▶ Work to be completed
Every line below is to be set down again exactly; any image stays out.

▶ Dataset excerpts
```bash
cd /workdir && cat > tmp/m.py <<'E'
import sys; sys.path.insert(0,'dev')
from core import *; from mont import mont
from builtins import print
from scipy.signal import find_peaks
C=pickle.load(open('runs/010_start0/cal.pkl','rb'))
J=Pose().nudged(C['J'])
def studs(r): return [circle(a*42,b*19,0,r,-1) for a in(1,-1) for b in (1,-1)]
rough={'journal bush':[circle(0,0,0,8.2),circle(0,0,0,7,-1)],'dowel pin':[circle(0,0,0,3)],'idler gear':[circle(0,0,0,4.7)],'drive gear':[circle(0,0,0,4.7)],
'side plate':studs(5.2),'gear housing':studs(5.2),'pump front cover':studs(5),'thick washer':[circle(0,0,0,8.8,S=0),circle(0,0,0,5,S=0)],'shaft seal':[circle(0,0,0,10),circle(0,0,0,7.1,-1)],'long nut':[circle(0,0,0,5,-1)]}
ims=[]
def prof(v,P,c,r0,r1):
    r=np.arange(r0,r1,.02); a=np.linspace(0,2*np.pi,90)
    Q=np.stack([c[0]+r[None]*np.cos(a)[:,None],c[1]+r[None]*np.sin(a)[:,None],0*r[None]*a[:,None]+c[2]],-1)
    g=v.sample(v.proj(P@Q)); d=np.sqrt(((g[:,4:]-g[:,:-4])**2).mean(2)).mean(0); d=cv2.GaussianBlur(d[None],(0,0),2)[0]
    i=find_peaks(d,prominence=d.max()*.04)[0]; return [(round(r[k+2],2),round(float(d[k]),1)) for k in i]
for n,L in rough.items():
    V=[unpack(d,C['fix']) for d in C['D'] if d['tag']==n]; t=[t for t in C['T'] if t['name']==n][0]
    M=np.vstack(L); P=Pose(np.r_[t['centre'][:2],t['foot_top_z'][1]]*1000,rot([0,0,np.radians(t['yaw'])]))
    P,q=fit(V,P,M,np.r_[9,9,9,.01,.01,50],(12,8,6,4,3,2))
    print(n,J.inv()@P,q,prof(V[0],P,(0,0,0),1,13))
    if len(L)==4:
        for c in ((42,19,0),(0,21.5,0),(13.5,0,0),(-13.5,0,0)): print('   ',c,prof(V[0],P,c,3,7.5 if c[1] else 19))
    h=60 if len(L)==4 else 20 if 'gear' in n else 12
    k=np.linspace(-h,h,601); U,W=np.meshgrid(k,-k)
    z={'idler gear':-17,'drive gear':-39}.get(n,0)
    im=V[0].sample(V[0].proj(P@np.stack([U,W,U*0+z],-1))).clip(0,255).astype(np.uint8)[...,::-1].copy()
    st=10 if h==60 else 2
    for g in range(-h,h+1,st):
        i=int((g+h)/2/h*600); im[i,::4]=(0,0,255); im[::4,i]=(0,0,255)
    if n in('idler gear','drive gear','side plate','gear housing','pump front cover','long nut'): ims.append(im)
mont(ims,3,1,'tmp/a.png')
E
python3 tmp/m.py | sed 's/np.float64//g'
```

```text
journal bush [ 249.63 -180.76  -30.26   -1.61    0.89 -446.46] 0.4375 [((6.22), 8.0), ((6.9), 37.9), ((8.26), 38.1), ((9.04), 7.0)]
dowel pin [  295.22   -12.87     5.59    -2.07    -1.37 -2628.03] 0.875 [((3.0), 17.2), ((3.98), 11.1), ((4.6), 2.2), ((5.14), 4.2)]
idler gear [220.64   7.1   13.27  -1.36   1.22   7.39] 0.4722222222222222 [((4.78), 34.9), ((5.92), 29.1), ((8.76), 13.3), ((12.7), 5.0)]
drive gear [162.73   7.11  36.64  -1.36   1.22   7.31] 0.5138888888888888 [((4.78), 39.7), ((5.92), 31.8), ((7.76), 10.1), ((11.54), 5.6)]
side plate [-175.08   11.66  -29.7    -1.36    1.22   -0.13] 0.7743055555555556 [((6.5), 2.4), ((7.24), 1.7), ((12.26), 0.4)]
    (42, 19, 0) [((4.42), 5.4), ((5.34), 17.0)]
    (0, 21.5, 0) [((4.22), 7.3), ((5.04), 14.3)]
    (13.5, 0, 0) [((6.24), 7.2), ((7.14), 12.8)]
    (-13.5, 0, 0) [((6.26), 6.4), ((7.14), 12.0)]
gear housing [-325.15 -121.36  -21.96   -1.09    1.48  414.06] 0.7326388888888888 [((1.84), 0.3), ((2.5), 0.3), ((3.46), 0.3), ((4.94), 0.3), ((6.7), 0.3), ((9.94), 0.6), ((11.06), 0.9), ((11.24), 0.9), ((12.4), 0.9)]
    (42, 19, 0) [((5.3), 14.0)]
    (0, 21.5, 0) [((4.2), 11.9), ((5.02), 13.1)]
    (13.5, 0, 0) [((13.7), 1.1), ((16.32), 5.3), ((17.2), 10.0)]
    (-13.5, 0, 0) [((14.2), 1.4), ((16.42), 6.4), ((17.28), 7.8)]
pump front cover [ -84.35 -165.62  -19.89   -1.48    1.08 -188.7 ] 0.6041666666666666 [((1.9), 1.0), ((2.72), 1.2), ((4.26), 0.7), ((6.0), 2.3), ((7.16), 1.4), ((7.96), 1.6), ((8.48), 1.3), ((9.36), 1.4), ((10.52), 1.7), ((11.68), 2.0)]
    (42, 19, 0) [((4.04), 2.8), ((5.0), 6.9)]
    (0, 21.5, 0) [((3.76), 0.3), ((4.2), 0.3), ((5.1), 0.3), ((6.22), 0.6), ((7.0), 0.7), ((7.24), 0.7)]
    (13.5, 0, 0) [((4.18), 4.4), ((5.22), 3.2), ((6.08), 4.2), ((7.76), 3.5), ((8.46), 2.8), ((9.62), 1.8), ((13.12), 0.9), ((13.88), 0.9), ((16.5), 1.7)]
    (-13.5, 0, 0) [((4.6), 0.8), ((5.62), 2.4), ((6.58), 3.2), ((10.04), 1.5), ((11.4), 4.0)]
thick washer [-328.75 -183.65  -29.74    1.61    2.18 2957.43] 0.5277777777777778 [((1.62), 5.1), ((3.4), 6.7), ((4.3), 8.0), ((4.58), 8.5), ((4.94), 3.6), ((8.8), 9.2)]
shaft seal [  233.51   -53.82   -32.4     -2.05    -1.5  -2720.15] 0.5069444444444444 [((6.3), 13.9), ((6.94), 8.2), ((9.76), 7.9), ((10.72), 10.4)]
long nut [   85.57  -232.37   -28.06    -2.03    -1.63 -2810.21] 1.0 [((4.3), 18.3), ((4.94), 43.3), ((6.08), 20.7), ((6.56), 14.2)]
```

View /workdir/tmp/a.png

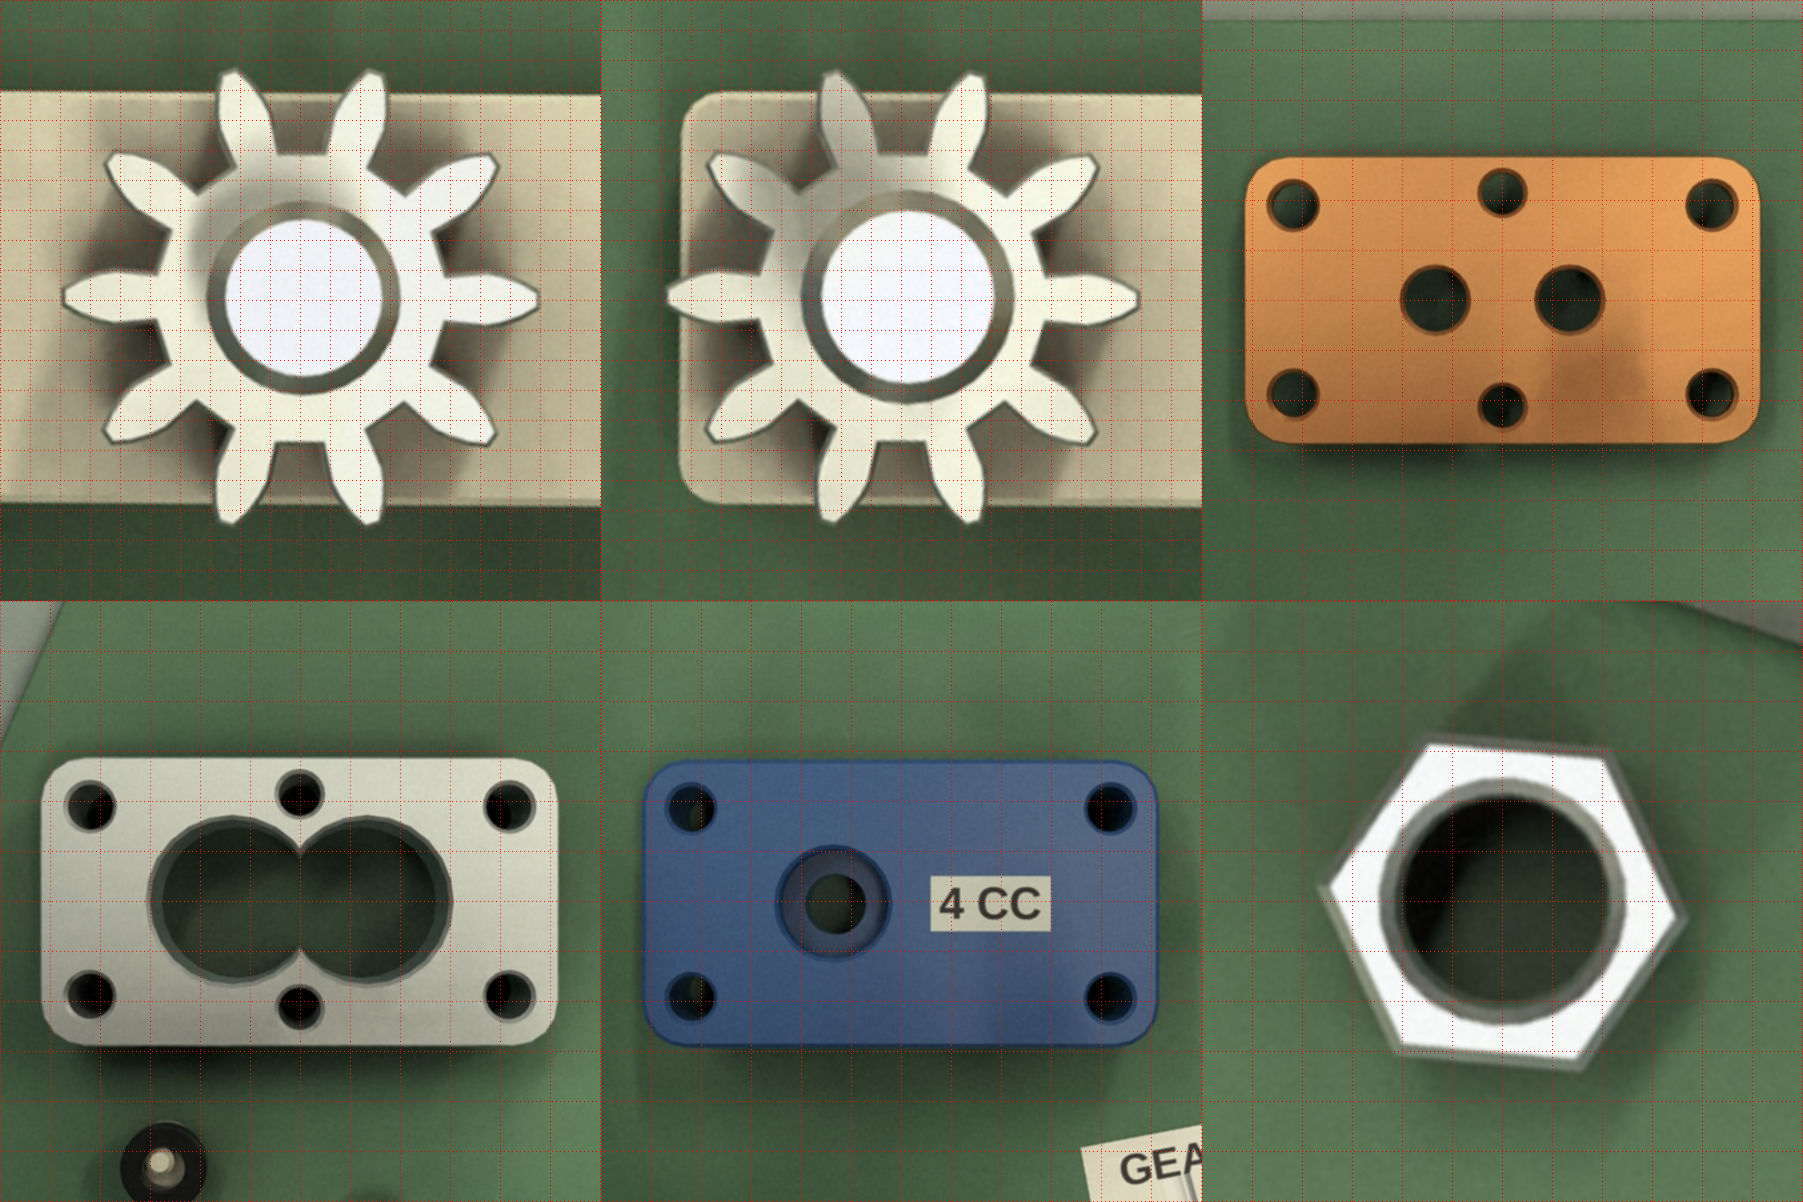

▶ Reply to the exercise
```bash
cd /workdir && cat > tmp/m.py <<'E'
import sys; sys.path.insert(0,'dev')
from core import *; from mont import mont
from builtins import print
from scipy.signal import find_peaks
C=pickle.load(open('runs/010_start0/cal.pkl','rb'))
J=Pose().nudged(C['J'])
def studs(r): return [circle(a*42,b*19,0,r,-1) for a in(1,-1) for b in (1,-1)]
rough={'journal bush':[circle(0,0,0,8.2),circle(0,0,0,7,-1)],'dowel pin':[circle(0,0,0,3)],'idler gear':[circle(0,0,0,4.7)],'drive gear':[circle(0,0,0,4.7)],
'side plate':studs(5.2),'gear housing':studs(5.2),'pump front cover':studs(5),'thick washer':[circle(0,0,0,8.8,S=0),circle(0,0,0,5,S=0)],'shaft seal':[circle(0,0,0,10),circle(0,0,0,7.1,-1)],'long nut':[circle(0,0,0,5,-1)]}
ims=[]
def prof(v,P,c,r0,r1):
    r=np.arange(r0,r1,.02); a=np.linspace(0,2*np.pi,90)
    Q=np.stack([c[0]+r[None]*np.cos(a)[:,None],c[1]+r[None]*np.sin(a)[:,None],0*r[None]*a[:,None]+c[2]],-1)
    g=v.sample(v.proj(P@Q)); d=np.sqrt(((g[:,4:]-g[:,:-4])**2).mean(2)).mean(0); d=cv2.GaussianBlur(d[None],(0,0),2)[0]
    i=find_peaks(d,prominence=d.max()*.04)[0]; return [(round(r[k+2],2),round(float(d[k]),1)) for k in i]
for n,L in rough.items():
    V=[unpack(d,C['fix']) for d in C['D'] if d['tag']==n]; t=[t for t in C['T'] if t['name']==n][0]
    M=np.vstack(L); P=Pose(np.r_[t['centre'][:2],t['foot_top_z'][1]]*1000,rot([0,0,np.radians(t['yaw'])]))
    P,q=fit(V,P,M,np.r_[9,9,9,.01,.01,50],(12,8,6,4,3,2))
    print(n,J.inv()@P,q,prof(V[0],P,(0,0,0),1,13))
    if len(L)==4:
        for c in ((42,19,0),(0,21.5,0),(13.5,0,0),(-13.5,0,0)): print('   ',c,prof(V[0],P,c,3,7.5 if c[1] else 19))
    h=60 if len(L)==4 else 20 if 'gear' in n else 12
    k=np.linspace(-h,h,601); U,W=np.meshgrid(k,-k)
    z={'idler gear':-17,'drive gear':-39}.get(n,0)
    im=V[0].sample(V[0].proj(P@np.stack([U,W,U*0+z],-1))).clip(0,255).astype(np.uint8)[...,::-1].copy()
    st=10 if h==60 else 2
    for g in range(-h,h+1,st):
        i=int((g+h)/2/h*600); im[i,::4]=(0,0,255); im[::4,i]=(0,0,255)
    if n in('idler gear','drive gear','side plate','gear housing','pump front cover','long nut'): ims.append(im)
mont(ims,3,1,'tmp/a.png')
E
python3 tmp/m.py | sed 's/np.float64//g'
```

```text
journal bush [ 249.63 -180.76  -30.26   -1.61    0.89 -446.46] 0.4375 [((6.22), 8.0), ((6.9), 37.9), ((8.26), 38.1), ((9.04), 7.0)]
dowel pin [  295.22   -12.87     5.59    -2.07    -1.37 -2628.03] 0.875 [((3.0), 17.2), ((3.98), 11.1), ((4.6), 2.2), ((5.14), 4.2)]
idler gear [220.64   7.1   13.27  -1.36   1.22   7.39] 0.4722222222222222 [((4.78), 34.9), ((5.92), 29.1), ((8.76), 13.3), ((12.7), 5.0)]
drive gear [162.73   7.11  36.64  -1.36   1.22   7.31] 0.5138888888888888 [((4.78), 39.7), ((5.92), 31.8), ((7.76), 10.1), ((11.54), 5.6)]
side plate [-175.08   11.66  -29.7    -1.36    1.22   -0.13] 0.7743055555555556 [((6.5), 2.4), ((7.24), 1.7), ((12.26), 0.4)]
    (42, 19, 0) [((4.42), 5.4), ((5.34), 17.0)]
    (0, 21.5, 0) [((4.22), 7.3), ((5.04), 14.3)]
    (13.5, 0, 0) [((6.24), 7.2), ((7.14), 12.8)]
    (-13.5, 0, 0) [((6.26), 6.4), ((7.14), 12.0)]
gear housing [-325.15 -121.36  -21.96   -1.09    1.48  414.06] 0.7326388888888888 [((1.84), 0.3), ((2.5), 0.3), ((3.46), 0.3), ((4.94), 0.3), ((6.7), 0.3), ((9.94), 0.6), ((11.06), 0.9), ((11.24), 0.9), ((12.4), 0.9)]
    (42, 19, 0) [((5.3), 14.0)]
    (0, 21.5, 0) [((4.2), 11.9), ((5.02), 13.1)]
    (13.5, 0, 0) [((13.7), 1.1), ((16.32), 5.3), ((17.2), 10.0)]
    (-13.5, 0, 0) [((14.2), 1.4), ((16.42), 6.4), ((17.28), 7.8)]
pump front cover [ -84.35 -165.62  -19.89   -1.48    1.08 -188.7 ] 0.6041666666666666 [((1.9), 1.0), ((2.72), 1.2), ((4.26), 0.7), ((6.0), 2.3), ((7.16), 1.4), ((7.96), 1.6), ((8.48), 1.3), ((9.36), 1.4), ((10.52), 1.7), ((11.68), 2.0)]
    (42, 19, 0) [((4.04), 2.8), ((5.0), 6.9)]
    (0, 21.5, 0) [((3.76), 0.3), ((4.2), 0.3), ((5.1), 0.3), ((6.22), 0.6), ((7.0), 0.7), ((7.24), 0.7)]
    (13.5, 0, 0) [((4.18), 4.4), ((5.22), 3.2), ((6.08), 4.2), ((7.76), 3.5), ((8.46), 2.8), ((9.62), 1.8), ((13.12), 0.9), ((13.88), 0.9), ((16.5), 1.7)]
    (-13.5, 0, 0) [((4.6), 0.8), ((5.62), 2.4), ((6.58), 3.2), ((10.04), 1.5), ((11.4), 4.0)]
thick washer [-328.75 -183.65  -29.74    1.61    2.18 2957.43] 0.5277777777777778 [((1.62), 5.1), ((3.4), 6.7), ((4.3), 8.0), ((4.58), 8.5), ((4.94), 3.6), ((8.8), 9.2)]
shaft seal [  233.51   -53.82   -32.4     -2.05    -1.5  -2720.15] 0.5069444444444444 [((6.3), 13.9), ((6.94), 8.2), ((9.76), 7.9), ((10.72), 10.4)]
long nut [   85.57  -232.37   -28.06    -2.03    -1.63 -2810.21] 1.0 [((4.3), 18.3), ((4.94), 43.3), ((6.08), 20.7), ((6.56), 14.2)]
```

View /workdir/tmp/a.png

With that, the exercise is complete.